Why this week's US-China commerce talks are an enormous deal for oil costs

According to Sen, oil prices fell too far, too fast, largely due to technical factors such as automated trading strategies. On the supply side, production cuts by major oil producers and slower-than-expected U.S. output will help oil prices recover, she says. Whether or not the market is oversupplied will largely boil down to demand.

“At current levels, based on current fundamentals, the market is oversold,” Sen said. “But it doesn’t mean that it’s going to correct straightaway, right? It can still take some time, unless and until you have the clarity, particularly with the trade talks over today and tomorrow.”

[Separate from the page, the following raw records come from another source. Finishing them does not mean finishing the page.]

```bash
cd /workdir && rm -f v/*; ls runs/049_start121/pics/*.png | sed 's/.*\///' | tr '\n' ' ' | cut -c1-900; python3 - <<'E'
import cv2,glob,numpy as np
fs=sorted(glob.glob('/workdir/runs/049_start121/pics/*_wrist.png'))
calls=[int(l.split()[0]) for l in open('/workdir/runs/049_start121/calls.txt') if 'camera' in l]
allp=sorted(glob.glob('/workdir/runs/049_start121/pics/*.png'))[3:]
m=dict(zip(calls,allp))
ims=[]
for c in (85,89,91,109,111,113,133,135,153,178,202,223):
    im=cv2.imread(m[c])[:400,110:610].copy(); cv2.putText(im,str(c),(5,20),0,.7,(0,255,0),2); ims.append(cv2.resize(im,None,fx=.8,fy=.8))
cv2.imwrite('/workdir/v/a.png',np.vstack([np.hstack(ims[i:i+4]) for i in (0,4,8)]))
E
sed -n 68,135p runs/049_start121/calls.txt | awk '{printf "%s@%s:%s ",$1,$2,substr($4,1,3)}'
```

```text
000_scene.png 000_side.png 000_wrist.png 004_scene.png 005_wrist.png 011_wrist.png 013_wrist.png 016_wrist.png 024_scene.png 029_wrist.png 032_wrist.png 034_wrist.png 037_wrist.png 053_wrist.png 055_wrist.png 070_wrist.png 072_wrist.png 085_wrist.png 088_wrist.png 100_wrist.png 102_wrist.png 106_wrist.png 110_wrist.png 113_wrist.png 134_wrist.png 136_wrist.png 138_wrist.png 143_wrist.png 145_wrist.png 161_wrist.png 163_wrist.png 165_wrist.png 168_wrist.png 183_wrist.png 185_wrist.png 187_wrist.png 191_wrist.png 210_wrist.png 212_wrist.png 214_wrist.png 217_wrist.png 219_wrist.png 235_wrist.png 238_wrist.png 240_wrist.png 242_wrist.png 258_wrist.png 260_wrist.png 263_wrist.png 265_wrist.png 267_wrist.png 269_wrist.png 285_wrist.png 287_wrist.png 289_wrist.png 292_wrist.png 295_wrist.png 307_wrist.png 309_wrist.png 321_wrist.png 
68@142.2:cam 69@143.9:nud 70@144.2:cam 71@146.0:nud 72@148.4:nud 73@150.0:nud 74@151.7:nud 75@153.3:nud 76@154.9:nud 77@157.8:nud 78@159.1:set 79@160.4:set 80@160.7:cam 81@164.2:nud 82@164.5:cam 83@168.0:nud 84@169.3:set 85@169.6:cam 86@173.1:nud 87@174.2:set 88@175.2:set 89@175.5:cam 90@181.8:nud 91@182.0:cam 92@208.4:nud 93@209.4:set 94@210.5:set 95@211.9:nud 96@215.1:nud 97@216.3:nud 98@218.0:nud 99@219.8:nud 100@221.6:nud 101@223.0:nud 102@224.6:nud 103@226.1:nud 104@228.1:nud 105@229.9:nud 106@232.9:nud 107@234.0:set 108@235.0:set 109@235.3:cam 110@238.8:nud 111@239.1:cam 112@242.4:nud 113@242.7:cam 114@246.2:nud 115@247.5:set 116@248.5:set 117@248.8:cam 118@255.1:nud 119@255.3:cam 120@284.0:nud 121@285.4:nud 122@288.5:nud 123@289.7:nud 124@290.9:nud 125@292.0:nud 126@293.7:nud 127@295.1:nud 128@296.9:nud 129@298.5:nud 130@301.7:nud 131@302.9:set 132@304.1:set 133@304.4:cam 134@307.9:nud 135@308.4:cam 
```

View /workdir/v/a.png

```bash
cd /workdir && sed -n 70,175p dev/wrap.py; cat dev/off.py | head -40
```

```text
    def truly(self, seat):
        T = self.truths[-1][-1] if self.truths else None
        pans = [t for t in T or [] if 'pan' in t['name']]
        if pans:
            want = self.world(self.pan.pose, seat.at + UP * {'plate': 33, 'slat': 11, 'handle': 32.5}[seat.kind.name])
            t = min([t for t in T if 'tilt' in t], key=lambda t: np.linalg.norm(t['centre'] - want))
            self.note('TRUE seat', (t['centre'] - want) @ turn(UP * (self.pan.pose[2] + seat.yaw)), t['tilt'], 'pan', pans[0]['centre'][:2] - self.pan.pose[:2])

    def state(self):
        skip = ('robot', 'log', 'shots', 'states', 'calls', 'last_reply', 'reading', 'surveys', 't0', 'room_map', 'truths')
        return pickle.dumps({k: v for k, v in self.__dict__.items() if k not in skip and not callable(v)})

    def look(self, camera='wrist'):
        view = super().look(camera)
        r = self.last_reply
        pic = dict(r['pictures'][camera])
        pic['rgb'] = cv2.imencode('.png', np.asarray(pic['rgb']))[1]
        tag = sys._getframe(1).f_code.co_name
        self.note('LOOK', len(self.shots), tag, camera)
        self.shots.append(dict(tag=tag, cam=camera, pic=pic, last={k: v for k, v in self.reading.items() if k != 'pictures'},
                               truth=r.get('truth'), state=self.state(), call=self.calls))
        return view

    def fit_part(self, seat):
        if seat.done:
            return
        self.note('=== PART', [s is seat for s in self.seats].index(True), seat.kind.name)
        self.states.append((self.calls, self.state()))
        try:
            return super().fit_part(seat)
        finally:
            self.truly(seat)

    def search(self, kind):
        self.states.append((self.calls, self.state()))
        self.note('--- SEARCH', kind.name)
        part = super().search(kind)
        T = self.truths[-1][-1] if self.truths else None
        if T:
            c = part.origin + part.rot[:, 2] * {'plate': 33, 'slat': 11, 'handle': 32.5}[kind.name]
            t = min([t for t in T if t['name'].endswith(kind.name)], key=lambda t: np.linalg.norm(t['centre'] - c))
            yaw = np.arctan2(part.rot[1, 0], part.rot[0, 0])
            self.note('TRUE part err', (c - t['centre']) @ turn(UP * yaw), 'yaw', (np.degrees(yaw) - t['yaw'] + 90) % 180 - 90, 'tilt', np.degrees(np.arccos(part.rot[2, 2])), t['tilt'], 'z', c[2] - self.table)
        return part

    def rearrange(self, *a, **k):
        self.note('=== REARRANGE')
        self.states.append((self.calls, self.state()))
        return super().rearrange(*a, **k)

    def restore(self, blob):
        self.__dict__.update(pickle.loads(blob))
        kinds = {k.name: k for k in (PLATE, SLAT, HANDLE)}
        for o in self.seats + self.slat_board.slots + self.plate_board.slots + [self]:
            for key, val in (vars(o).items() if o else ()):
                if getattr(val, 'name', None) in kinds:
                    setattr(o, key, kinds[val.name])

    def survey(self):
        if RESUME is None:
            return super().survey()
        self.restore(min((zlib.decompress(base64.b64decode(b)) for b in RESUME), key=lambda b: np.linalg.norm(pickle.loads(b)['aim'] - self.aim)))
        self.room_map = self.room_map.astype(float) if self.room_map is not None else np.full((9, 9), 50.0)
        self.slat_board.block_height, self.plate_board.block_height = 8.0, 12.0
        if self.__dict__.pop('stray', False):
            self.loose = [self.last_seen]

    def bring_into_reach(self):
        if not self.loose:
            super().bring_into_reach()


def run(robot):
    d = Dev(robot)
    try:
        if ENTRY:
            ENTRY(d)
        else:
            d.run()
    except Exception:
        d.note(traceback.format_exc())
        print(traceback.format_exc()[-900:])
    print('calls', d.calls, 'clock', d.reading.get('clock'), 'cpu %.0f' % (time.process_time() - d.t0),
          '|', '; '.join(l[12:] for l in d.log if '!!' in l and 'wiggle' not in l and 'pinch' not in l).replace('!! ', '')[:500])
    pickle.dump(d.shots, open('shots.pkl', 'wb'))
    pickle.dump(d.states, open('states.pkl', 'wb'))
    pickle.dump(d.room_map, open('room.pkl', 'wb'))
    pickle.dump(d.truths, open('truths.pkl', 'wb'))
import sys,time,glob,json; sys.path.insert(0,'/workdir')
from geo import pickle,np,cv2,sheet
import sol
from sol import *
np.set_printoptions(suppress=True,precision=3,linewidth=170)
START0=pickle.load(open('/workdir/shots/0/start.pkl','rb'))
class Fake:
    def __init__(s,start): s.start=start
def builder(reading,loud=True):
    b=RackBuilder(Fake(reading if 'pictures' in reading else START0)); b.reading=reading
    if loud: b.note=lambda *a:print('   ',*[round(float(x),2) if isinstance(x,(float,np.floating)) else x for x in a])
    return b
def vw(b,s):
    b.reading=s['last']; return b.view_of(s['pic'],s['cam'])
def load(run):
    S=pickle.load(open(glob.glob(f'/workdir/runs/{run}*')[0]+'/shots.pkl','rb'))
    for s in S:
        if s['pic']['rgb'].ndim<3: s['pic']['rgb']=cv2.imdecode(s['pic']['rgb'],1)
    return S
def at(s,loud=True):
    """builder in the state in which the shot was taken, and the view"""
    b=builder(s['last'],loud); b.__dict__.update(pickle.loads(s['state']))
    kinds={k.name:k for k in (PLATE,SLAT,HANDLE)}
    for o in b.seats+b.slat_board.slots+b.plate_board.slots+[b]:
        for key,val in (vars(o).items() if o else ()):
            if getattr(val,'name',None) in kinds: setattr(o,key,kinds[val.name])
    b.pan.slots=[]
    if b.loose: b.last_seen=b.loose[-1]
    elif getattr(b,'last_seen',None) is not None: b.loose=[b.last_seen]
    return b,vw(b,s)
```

The main driver for oil prices right now is the strength or weakness of broader financial markets and the mood around the economy, says Vandana Hari, founder of energy markets consultancy Vanda Insights. Whether or not OPEC and other major producers including Russia will stick to their production cuts is now a secondary concern, in her view.

In the coming days, oil prices will likely follow stocks on news from the U.S.-China trade talks, Hari says. But she also expects sentiment about the ongoing negotiations and underlying economic concerns to steer oil prices for the next few months.

“From an oil markets perspective, what would be very important to keep in mind is this is going to be a highly volatile environment,” she told CNBC Asia’s “Squawk Box.”

“Today and tomorrow are the first days of the talks this year, but then these are expected to continue. Nobody is expecting a huge breakthrough or a complete solution to this any time soon.”